Homem com capacete branco e planta segura projeto em canteiro de obra com prédio em construção ao fundo.

A disputa pela inteligência artificial deixou de ser apenas um debate sobre algoritmos: virou um confronto de concreto, energia e prazo de entrega.

Enquanto os EUA ainda negociam regras, licenças e prioridades, a China avança com obras e conexões elétricas em velocidade que muda o jogo.

Foi nesse tom que Jensen Huang, diretor-executivo da Nvidia, descreveu o duelo entre Washington e Pequim.

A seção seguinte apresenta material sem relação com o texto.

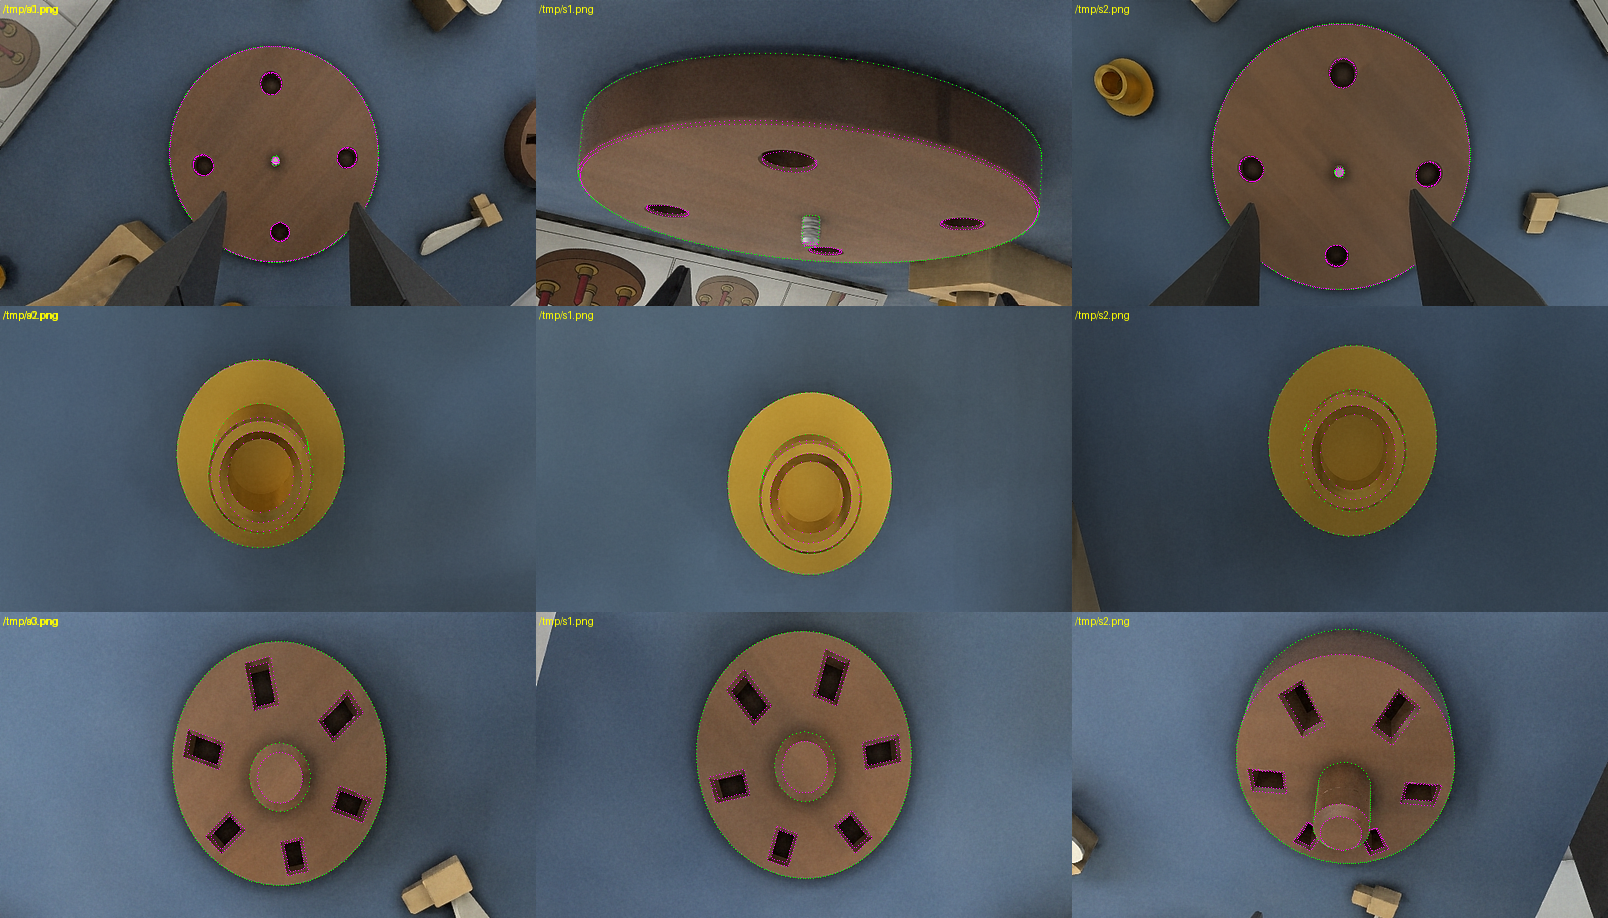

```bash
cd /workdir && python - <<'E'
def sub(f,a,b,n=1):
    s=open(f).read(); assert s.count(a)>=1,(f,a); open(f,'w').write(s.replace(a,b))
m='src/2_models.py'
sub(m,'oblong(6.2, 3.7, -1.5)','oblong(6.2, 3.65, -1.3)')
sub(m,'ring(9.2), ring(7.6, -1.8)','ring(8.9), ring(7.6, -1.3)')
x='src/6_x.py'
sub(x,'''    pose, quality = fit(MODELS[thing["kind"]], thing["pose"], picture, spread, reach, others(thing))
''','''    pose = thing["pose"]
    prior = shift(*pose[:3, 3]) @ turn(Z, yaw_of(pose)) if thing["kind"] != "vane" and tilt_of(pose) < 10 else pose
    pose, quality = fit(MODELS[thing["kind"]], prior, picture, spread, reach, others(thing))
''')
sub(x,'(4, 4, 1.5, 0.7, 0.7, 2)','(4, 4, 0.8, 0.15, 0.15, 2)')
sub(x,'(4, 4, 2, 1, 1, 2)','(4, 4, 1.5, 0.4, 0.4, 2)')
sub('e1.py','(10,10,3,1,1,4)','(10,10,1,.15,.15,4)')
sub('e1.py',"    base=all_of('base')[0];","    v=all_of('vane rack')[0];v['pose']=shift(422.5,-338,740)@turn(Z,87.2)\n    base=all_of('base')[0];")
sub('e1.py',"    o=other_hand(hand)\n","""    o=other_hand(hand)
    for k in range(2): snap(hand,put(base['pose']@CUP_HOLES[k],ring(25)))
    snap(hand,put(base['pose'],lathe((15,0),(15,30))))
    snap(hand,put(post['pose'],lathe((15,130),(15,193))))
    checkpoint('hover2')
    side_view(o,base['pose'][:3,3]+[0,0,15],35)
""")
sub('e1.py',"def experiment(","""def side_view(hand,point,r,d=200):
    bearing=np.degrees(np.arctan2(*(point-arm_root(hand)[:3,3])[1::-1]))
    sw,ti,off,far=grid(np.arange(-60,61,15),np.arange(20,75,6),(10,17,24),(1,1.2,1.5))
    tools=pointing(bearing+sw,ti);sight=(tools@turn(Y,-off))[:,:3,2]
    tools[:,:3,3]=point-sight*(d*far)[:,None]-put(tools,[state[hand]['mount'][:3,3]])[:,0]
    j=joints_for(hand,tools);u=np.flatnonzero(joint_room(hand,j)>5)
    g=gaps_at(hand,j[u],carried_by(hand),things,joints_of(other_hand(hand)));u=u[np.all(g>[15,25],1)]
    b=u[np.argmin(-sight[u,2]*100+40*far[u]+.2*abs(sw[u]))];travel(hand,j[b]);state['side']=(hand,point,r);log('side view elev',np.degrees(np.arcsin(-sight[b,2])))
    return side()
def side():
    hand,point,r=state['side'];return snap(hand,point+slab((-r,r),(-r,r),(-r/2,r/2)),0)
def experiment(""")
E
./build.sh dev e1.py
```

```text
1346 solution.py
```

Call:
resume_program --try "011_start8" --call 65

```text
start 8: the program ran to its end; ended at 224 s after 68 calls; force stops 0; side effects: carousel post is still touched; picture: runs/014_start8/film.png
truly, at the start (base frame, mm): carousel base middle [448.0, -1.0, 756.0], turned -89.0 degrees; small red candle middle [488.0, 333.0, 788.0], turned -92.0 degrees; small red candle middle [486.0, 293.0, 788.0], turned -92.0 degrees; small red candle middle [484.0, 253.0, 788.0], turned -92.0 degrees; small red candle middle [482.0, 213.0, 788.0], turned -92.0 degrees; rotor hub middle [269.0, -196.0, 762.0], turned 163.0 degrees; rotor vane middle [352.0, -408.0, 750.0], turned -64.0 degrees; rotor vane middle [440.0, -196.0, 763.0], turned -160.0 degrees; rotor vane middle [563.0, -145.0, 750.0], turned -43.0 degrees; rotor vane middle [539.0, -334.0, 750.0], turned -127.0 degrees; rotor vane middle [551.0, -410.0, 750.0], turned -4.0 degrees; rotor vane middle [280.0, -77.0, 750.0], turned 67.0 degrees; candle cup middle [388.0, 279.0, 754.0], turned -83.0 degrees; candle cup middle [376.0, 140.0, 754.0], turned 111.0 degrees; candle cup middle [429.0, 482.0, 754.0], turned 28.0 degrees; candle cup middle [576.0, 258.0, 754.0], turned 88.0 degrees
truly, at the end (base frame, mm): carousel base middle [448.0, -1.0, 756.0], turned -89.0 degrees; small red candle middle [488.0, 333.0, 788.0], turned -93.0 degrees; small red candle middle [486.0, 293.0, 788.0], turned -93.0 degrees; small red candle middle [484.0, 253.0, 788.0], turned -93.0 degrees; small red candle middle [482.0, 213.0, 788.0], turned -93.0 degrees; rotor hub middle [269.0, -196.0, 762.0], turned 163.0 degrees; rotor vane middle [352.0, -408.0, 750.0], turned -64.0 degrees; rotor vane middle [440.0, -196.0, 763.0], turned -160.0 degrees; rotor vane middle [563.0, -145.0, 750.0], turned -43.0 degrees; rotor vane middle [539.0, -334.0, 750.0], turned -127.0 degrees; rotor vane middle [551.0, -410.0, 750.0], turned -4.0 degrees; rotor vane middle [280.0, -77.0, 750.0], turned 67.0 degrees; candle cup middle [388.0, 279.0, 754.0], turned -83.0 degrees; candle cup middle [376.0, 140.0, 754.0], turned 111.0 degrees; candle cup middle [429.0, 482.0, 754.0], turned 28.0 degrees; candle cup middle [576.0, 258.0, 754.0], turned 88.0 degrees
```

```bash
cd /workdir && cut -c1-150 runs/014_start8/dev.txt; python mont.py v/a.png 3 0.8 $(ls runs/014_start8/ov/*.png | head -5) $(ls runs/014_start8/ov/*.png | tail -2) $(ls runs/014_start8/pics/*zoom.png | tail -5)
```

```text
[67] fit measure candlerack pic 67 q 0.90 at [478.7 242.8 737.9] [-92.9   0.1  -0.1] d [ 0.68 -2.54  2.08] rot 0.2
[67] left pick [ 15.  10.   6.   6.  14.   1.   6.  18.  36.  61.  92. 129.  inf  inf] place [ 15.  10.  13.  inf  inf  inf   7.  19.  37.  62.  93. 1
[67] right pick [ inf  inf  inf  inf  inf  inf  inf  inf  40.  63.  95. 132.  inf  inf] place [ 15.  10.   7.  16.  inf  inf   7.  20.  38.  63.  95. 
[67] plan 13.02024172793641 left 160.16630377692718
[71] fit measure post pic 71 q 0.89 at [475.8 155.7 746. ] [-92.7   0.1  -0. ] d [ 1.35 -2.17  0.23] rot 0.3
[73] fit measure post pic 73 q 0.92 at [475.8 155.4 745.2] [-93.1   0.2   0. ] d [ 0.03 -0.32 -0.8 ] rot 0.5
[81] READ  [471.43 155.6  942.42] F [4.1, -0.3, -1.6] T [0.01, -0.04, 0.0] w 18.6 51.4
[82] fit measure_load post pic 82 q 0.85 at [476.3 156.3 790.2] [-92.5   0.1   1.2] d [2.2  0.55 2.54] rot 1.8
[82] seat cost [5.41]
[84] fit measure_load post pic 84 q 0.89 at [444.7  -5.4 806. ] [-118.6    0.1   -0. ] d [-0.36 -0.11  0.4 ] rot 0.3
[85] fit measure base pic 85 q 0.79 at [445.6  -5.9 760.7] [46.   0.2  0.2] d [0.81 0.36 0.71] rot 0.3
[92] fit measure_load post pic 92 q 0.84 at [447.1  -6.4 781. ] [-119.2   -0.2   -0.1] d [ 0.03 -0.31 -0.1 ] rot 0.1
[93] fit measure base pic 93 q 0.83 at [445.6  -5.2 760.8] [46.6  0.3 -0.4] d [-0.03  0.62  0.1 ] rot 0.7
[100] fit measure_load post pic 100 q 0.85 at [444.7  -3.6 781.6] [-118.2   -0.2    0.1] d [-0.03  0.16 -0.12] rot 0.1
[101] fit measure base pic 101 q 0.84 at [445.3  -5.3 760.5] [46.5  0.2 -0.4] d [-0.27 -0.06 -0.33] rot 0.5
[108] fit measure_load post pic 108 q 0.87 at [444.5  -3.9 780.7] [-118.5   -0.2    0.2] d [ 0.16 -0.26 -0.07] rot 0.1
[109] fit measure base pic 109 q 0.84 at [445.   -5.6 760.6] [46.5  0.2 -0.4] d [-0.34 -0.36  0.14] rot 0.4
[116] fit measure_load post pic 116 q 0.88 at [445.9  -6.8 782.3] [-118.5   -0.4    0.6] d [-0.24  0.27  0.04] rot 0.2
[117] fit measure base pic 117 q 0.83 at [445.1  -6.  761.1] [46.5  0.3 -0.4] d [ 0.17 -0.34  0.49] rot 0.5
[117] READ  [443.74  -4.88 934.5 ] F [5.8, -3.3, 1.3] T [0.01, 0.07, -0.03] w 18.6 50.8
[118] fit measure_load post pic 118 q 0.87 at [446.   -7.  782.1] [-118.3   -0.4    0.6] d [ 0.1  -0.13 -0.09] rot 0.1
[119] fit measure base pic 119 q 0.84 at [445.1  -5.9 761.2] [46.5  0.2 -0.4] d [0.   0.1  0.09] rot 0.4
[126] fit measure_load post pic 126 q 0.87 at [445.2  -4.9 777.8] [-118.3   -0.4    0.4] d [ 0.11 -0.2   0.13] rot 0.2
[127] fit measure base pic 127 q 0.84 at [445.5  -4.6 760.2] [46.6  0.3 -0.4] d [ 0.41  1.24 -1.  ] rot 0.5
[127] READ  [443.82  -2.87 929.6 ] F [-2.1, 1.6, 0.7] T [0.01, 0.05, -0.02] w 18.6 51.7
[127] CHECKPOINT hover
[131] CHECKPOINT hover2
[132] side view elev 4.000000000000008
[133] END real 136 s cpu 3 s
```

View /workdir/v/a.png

Em vez de se apoiar em frases diplomáticas, ele apontou o ponto mais sensível: não basta projetar chips brilhantes - é preciso erguer data centers, garantir eletricidade estável e transformar silício em capacidade real de computação.

De reuniões a canteiros: a corrida da inteligência artificial vira obra

Huang levou essa mensagem ao Centro de Estudos Estratégicos e Internacionais (CSIS), em Washington, diante de uma plateia acostumada a pensar em geopolítica. O retrato que ele apresentou é desconfortável para os Estados Unidos.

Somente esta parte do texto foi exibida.